Conforme dados do Tribunal Superior Eleitoral (TSE), a Baixada Santista tem 332.078 cidadãos registrados com 60 anos ou mais. Pelas regras eleitorais, aqueles com mais de 70 anos não são obrigados a comparecer nas urnas. Esse recorte representa 46,2% do eleitorado regional alocado na terceira idade (ou 153.754 pessoas).

Maior colégio eleitoral da região, Santos concentra a fatia mais robusta desse público: são 101.122 santistas na faixa etária de maior risco à Covid-19 – o que representa 29,58% dos 341.867 eleitores. Caçula entre as cidades locais, Bertioga tem o menor índice de eleitores na terceira idade: são 8.088 pessoas, que representa 18,05% dos 44.814 aptos a comparecerem às urnas. (Veja relação completa abaixo).

O comportamento do vírus ainda assusta os mais velhos. “Estou em dúvida se exerço meu direito de votar ou se não vou no dia (da eleição). É a primeira vez que penso duas vezes em desistir de votar.
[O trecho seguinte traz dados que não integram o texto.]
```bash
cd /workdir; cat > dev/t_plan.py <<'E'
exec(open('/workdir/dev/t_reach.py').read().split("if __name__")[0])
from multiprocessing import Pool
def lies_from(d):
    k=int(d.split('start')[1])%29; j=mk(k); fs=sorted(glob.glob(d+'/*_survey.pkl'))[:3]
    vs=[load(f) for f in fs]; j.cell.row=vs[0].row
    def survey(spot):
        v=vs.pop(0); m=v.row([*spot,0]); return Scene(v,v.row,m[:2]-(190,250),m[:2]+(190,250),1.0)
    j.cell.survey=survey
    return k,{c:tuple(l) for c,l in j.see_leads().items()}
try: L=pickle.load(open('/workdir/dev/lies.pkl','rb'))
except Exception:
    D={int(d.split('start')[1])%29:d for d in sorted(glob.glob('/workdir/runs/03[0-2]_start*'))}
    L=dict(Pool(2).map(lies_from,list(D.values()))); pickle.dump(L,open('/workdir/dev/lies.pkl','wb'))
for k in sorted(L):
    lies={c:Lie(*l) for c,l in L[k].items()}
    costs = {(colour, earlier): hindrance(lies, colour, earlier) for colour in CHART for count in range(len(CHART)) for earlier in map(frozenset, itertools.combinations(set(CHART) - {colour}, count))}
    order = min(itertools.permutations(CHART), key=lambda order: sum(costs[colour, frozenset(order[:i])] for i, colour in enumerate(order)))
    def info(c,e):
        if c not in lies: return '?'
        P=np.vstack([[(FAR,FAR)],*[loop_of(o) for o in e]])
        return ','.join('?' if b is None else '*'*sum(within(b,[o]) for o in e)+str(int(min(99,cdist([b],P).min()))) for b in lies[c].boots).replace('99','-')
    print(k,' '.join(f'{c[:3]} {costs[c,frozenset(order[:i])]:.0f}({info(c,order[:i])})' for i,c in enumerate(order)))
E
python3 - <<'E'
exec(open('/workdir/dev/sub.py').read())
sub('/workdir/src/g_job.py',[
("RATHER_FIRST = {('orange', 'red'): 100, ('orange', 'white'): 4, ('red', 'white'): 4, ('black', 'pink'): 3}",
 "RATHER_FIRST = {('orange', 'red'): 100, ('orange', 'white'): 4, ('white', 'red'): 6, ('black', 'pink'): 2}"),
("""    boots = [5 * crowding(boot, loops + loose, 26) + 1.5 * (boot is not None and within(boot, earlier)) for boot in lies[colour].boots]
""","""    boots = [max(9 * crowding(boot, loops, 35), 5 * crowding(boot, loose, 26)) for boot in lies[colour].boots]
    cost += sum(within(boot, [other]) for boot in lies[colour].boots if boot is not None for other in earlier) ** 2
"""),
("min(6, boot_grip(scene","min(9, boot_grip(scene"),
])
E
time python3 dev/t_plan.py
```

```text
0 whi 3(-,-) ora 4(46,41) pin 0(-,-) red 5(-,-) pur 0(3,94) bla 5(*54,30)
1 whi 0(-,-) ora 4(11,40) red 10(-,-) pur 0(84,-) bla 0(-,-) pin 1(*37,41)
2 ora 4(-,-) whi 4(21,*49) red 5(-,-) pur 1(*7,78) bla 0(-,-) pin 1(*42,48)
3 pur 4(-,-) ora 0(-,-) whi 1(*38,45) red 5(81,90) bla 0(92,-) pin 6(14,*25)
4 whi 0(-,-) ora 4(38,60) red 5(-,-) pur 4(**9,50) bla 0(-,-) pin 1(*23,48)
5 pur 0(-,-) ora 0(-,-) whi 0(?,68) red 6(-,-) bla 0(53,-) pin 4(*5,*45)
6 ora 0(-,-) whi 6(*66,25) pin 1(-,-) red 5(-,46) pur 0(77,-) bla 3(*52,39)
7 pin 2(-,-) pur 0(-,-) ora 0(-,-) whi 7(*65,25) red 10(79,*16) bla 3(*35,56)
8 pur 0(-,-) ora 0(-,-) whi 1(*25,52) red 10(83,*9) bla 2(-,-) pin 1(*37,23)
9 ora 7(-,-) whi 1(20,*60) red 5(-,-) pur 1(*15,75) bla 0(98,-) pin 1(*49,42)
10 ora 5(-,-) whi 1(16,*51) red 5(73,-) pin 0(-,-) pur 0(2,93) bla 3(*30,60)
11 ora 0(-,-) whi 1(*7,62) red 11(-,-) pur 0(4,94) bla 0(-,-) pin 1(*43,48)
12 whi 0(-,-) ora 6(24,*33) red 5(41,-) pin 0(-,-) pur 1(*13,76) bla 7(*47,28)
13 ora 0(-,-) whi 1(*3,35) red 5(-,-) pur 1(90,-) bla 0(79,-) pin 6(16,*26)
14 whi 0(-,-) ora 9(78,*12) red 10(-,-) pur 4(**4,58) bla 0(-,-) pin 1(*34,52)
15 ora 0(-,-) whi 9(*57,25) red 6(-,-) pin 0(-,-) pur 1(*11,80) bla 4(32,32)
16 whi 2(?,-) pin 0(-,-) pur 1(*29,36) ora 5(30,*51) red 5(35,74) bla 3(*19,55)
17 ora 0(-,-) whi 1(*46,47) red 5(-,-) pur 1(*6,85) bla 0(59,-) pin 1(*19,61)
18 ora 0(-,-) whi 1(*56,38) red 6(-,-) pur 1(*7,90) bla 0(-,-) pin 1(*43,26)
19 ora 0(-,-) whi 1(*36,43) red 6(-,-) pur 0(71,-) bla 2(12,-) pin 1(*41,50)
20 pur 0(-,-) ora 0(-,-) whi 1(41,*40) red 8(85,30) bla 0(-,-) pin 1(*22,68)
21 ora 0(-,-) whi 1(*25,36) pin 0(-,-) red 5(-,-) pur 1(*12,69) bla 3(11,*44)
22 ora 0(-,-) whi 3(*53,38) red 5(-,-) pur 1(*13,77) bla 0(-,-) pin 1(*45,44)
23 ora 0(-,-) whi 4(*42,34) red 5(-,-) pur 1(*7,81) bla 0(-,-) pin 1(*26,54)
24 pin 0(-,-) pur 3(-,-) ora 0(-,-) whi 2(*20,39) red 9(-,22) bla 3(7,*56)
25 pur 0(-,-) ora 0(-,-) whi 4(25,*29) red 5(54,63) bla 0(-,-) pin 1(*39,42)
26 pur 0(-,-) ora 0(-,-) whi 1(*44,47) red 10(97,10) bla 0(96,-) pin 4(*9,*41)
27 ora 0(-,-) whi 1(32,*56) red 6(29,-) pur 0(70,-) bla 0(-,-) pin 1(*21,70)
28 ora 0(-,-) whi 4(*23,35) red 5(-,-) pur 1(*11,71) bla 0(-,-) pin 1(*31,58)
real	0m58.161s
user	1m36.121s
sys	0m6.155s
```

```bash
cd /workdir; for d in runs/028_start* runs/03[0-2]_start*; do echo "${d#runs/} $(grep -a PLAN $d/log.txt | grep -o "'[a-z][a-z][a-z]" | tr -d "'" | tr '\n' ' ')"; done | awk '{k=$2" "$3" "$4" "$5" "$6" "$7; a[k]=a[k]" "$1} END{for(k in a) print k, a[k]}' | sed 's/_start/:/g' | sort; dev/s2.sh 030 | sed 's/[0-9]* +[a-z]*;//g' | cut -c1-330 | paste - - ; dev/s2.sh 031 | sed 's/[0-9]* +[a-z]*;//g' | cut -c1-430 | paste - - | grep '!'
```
Vamos acompanhar como fica essa pandemia”, diz a costureira aposentada Maria Conceição de Abreu, 87 anos. 

Mesmo dispensada de comparecer às urnas, a vicentina octogenária afirma não perder uma eleição desde a redemocraticação, no final da década de 1980. “É nossa obrigação. Ficamos muito tempo sem votar. Pena que depois do voto, são poucos aqueles que exercem a cidadania de cobrar dos políticos as promessas feitas”, diz. 

O cientista político e economista Fernando Chagas destaca que a corrida eleitoral de novembro pode ser marcada com novo recorde de abstenção. Além da pandemia, ele destaca o desencanto do eleitorado com os desdobramentos no cenário político.  

“Novamente, a desilusão do povo brasileiro com a política e os políticos já aumentaria normalmente a abstenção, os votos nulos e brancos, causando uma diminuição sensível nos votos válidos dessa eleição”. Na corrida eleitoral de 2016, quando os atuais prefeitos e vereadores foram eleitos, a abstenção foi de 22,56% do eleitorado. 

Desafios 

As medidas para que não haja uma escalada de casos nos dias posteriores ao comparecimento popular nas urnas se somam às mudanças nas regras eleitorais. Isso porque a campanha desse ano será a primeira na sucessão de prefeitos com “tiro curto”, ou seja, aos pleiteantes terão apenas 45 dias para o tradicional corpo a corpo com o eleitorado. 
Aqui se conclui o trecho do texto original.